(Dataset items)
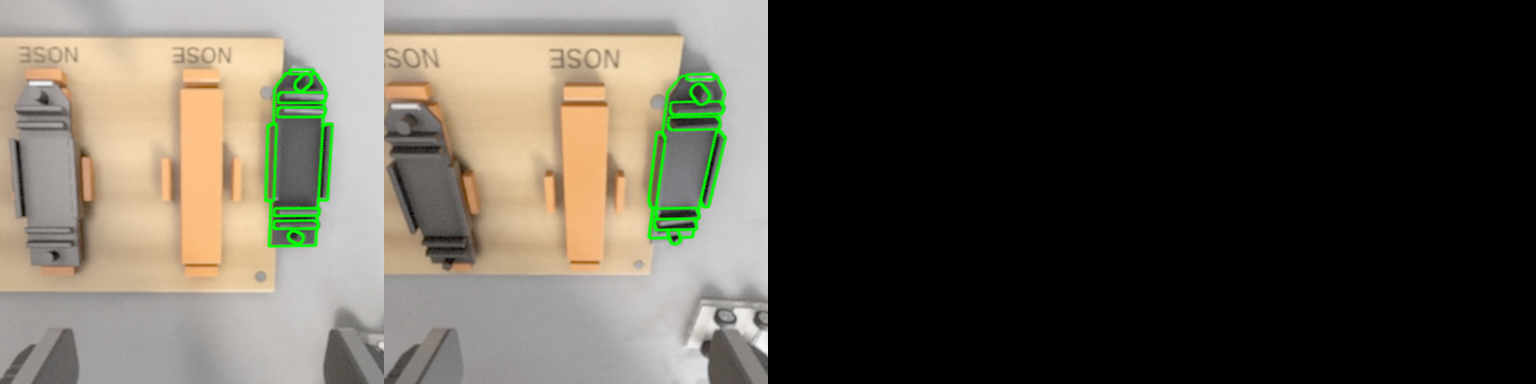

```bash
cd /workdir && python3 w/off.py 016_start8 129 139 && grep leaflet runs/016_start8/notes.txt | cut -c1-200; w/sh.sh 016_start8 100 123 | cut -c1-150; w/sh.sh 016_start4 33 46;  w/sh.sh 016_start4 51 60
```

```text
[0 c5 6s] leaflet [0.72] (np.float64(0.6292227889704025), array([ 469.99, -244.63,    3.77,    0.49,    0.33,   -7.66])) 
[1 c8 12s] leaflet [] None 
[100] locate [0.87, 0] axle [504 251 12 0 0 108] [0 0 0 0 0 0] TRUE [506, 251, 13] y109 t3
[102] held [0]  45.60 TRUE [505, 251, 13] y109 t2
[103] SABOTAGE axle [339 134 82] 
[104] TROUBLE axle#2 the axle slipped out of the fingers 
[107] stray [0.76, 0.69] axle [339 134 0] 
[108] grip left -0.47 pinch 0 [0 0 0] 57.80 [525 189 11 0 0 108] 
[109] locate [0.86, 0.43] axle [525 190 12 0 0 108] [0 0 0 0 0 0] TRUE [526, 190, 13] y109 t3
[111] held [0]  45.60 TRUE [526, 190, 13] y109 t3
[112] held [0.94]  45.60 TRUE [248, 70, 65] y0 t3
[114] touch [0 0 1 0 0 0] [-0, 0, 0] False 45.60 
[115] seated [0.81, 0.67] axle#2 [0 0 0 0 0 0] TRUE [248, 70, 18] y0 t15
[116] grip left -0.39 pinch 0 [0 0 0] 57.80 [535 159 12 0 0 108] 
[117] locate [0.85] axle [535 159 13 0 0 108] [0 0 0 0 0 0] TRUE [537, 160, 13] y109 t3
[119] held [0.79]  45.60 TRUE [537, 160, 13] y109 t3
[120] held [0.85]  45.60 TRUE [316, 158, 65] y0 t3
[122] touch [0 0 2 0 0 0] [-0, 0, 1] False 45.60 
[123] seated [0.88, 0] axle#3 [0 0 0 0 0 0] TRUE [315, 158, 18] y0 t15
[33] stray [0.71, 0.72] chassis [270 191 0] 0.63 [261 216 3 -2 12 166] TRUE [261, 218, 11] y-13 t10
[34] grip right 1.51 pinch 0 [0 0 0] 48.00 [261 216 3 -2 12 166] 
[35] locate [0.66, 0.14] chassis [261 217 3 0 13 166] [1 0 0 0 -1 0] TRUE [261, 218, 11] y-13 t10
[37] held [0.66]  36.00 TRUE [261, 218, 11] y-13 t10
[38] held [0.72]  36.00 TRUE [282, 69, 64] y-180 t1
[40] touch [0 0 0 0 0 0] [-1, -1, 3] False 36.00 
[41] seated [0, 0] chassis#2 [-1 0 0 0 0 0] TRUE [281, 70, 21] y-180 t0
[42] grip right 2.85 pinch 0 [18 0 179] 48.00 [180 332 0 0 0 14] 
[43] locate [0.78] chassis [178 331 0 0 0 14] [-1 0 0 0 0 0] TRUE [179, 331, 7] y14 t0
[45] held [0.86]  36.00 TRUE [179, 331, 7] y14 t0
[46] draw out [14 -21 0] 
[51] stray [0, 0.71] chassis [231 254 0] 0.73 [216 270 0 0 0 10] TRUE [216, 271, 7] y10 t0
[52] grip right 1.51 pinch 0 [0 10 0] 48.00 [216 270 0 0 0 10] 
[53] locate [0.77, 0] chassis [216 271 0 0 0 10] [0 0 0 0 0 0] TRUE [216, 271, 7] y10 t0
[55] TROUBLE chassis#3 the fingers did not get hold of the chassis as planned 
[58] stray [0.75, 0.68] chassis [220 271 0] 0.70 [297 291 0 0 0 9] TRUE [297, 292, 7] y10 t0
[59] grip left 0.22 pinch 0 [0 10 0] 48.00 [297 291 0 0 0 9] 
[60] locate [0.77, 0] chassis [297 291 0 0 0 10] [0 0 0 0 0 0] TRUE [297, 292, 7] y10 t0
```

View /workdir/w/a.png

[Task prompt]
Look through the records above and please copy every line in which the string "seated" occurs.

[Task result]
[115] seated [0.81, 0.67] axle#2 [0 0 0 0 0 0] TRUE [248, 70, 18] y0 t15
[123] seated [0.88, 0] axle#3 [0 0 0 0 0 0] TRUE [315, 158, 18] y0 t15
[41] seated [0, 0] chassis#2 [-1 0 0 0 0 0] TRUE [281, 70, 21] y-180 t0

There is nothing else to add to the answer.